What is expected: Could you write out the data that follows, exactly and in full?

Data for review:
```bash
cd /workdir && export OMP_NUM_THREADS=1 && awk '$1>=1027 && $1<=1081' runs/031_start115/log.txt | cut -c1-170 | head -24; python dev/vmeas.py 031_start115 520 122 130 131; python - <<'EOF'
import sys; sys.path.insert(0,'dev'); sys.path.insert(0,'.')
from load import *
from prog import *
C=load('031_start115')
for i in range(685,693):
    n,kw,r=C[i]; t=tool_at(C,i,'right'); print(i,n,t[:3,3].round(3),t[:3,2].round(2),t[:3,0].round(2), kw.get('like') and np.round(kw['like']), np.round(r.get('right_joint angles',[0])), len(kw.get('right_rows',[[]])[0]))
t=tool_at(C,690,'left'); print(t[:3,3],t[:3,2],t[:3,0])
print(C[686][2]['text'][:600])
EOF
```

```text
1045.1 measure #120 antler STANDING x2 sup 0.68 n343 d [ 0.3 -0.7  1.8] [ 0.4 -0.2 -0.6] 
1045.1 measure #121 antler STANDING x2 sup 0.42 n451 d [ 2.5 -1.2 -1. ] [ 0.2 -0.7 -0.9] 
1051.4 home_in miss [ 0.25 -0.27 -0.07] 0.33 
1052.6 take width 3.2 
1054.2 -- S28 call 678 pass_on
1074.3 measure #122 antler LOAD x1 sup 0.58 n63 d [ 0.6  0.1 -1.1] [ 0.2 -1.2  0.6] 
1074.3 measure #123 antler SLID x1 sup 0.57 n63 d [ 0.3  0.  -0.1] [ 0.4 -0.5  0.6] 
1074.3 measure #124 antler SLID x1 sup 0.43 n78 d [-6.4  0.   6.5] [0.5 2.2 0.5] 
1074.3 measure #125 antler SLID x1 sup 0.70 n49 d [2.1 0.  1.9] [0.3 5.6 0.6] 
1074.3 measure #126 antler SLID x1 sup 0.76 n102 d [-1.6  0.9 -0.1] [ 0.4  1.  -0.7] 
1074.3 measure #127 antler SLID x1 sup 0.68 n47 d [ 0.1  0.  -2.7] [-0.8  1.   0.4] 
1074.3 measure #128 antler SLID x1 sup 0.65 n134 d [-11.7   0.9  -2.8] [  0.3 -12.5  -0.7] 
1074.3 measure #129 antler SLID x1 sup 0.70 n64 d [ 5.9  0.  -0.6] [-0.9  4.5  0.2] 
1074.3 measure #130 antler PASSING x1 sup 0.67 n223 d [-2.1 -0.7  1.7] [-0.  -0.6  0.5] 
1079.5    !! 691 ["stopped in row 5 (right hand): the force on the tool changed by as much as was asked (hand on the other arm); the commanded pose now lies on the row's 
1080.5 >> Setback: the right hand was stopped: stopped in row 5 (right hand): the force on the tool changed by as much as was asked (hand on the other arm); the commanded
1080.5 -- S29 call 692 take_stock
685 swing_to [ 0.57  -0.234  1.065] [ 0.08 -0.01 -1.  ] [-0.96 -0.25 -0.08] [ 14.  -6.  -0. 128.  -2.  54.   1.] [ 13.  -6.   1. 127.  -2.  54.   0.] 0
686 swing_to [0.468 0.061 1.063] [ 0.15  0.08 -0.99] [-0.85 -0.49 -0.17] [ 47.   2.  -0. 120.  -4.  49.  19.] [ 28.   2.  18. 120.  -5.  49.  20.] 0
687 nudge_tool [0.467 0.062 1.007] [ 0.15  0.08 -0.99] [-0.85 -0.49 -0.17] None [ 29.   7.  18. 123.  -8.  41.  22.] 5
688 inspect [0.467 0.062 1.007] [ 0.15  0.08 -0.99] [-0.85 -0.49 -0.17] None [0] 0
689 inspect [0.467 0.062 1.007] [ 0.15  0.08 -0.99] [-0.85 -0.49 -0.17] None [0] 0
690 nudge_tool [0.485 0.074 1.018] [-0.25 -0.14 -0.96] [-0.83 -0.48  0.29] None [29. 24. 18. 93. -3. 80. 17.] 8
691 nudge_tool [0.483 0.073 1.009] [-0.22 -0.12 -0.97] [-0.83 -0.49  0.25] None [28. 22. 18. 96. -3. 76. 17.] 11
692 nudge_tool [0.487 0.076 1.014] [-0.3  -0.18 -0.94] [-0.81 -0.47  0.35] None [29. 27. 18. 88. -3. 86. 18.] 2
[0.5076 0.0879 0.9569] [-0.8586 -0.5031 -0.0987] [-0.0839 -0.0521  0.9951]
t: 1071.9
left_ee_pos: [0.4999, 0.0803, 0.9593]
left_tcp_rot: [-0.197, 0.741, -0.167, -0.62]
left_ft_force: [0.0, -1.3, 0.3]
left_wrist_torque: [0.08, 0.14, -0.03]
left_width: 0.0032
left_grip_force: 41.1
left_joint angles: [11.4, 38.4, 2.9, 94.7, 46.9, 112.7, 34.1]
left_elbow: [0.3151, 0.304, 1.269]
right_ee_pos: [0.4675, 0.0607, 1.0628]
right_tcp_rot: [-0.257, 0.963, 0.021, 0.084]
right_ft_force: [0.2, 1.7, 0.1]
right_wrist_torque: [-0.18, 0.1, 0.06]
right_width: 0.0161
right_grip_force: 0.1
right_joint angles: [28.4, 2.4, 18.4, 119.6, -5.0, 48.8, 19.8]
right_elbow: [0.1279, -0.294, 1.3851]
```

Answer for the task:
```bash
cd /workdir && export OMP_NUM_THREADS=1 && awk '$1>=1027 && $1<=1081' runs/031_start115/log.txt | cut -c1-170 | head -24; python dev/vmeas.py 031_start115 520 122 130 131; python - <<'EOF'
import sys; sys.path.insert(0,'dev'); sys.path.insert(0,'.')
from load import *
from prog import *
C=load('031_start115')
for i in range(685,693):
    n,kw,r=C[i]; t=tool_at(C,i,'right'); print(i,n,t[:3,3].round(3),t[:3,2].round(2),t[:3,0].round(2), kw.get('like') and np.round(kw['like']), np.round(r.get('right_joint angles',[0])), len(kw.get('right_rows',[[]])[0]))
t=tool_at(C,690,'left'); print(t[:3,3],t[:3,2],t[:3,0])
print(C[686][2]['text'][:600])
EOF
```

```text
1045.1 measure #120 antler STANDING x2 sup 0.68 n343 d [ 0.3 -0.7  1.8] [ 0.4 -0.2 -0.6] 
1045.1 measure #121 antler STANDING x2 sup 0.42 n451 d [ 2.5 -1.2 -1. ] [ 0.2 -0.7 -0.9] 
1051.4 home_in miss [ 0.25 -0.27 -0.07] 0.33 
1052.6 take width 3.2 
1054.2 -- S28 call 678 pass_on
1074.3 measure #122 antler LOAD x1 sup 0.58 n63 d [ 0.6  0.1 -1.1] [ 0.2 -1.2  0.6] 
1074.3 measure #123 antler SLID x1 sup 0.57 n63 d [ 0.3  0.  -0.1] [ 0.4 -0.5  0.6] 
1074.3 measure #124 antler SLID x1 sup 0.43 n78 d [-6.4  0.   6.5] [0.5 2.2 0.5] 
1074.3 measure #125 antler SLID x1 sup 0.70 n49 d [2.1 0.  1.9] [0.3 5.6 0.6] 
1074.3 measure #126 antler SLID x1 sup 0.76 n102 d [-1.6  0.9 -0.1] [ 0.4  1.  -0.7] 
1074.3 measure #127 antler SLID x1 sup 0.68 n47 d [ 0.1  0.  -2.7] [-0.8  1.   0.4] 
1074.3 measure #128 antler SLID x1 sup 0.65 n134 d [-11.7   0.9  -2.8] [  0.3 -12.5  -0.7] 
1074.3 measure #129 antler SLID x1 sup 0.70 n64 d [ 5.9  0.  -0.6] [-0.9  4.5  0.2] 
1074.3 measure #130 antler PASSING x1 sup 0.67 n223 d [-2.1 -0.7  1.7] [-0.  -0.6  0.5] 
1079.5    !! 691 ["stopped in row 5 (right hand): the force on the tool changed by as much as was asked (hand on the other arm); the commanded pose now lies on the row's 
1080.5 >> Setback: the right hand was stopped: stopped in row 5 (right hand): the force on the tool changed by as much as was asked (hand on the other arm); the commanded
1080.5 -- S29 call 692 take_stock
685 swing_to [ 0.57  -0.234  1.065] [ 0.08 -0.01 -1.  ] [-0.96 -0.25 -0.08] [ 14.  -6.  -0. 128.  -2.  54.   1.] [ 13.  -6.   1. 127.  -2.  54.   0.] 0
686 swing_to [0.468 0.061 1.063] [ 0.15  0.08 -0.99] [-0.85 -0.49 -0.17] [ 47.   2.  -0. 120.  -4.  49.  19.] [ 28.   2.  18. 120.  -5.  49.  20.] 0
687 nudge_tool [0.467 0.062 1.007] [ 0.15  0.08 -0.99] [-0.85 -0.49 -0.17] None [ 29.   7.  18. 123.  -8.  41.  22.] 5
688 inspect [0.467 0.062 1.007] [ 0.15  0.08 -0.99] [-0.85 -0.49 -0.17] None [0] 0
689 inspect [0.467 0.062 1.007] [ 0.15  0.08 -0.99] [-0.85 -0.49 -0.17] None [0] 0
690 nudge_tool [0.485 0.074 1.018] [-0.25 -0.14 -0.96] [-0.83 -0.48  0.29] None [29. 24. 18. 93. -3. 80. 17.] 8
691 nudge_tool [0.483 0.073 1.009] [-0.22 -0.12 -0.97] [-0.83 -0.49  0.25] None [28. 22. 18. 96. -3. 76. 17.] 11
692 nudge_tool [0.487 0.076 1.014] [-0.3  -0.18 -0.94] [-0.81 -0.47  0.35] None [29. 27. 18. 88. -3. 86. 18.] 2
[0.5076 0.0879 0.9569] [-0.8586 -0.5031 -0.0987] [-0.0839 -0.0521  0.9951]
t: 1071.9
left_ee_pos: [0.4999, 0.0803, 0.9593]
left_tcp_rot: [-0.197, 0.741, -0.167, -0.62]
left_ft_force: [0.0, -1.3, 0.3]
left_wrist_torque: [0.08, 0.14, -0.03]
left_width: 0.0032
left_grip_force: 41.1
left_joint angles: [11.4, 38.4, 2.9, 94.7, 46.9, 112.7, 34.1]
left_elbow: [0.3151, 0.304, 1.269]
right_ee_pos: [0.4675, 0.0607, 1.0628]
right_tcp_rot: [-0.257, 0.963, 0.021, 0.084]
right_ft_force: [0.2, 1.7, 0.1]
right_wrist_torque: [-0.18, 0.1, 0.06]
right_width: 0.0161
right_grip_force: 0.1
right_joint angles: [28.4, 2.4, 18.4, 119.6, -5.0, 48.8, 19.8]
right_elbow: [0.1279, -0.294, 1.3851]
```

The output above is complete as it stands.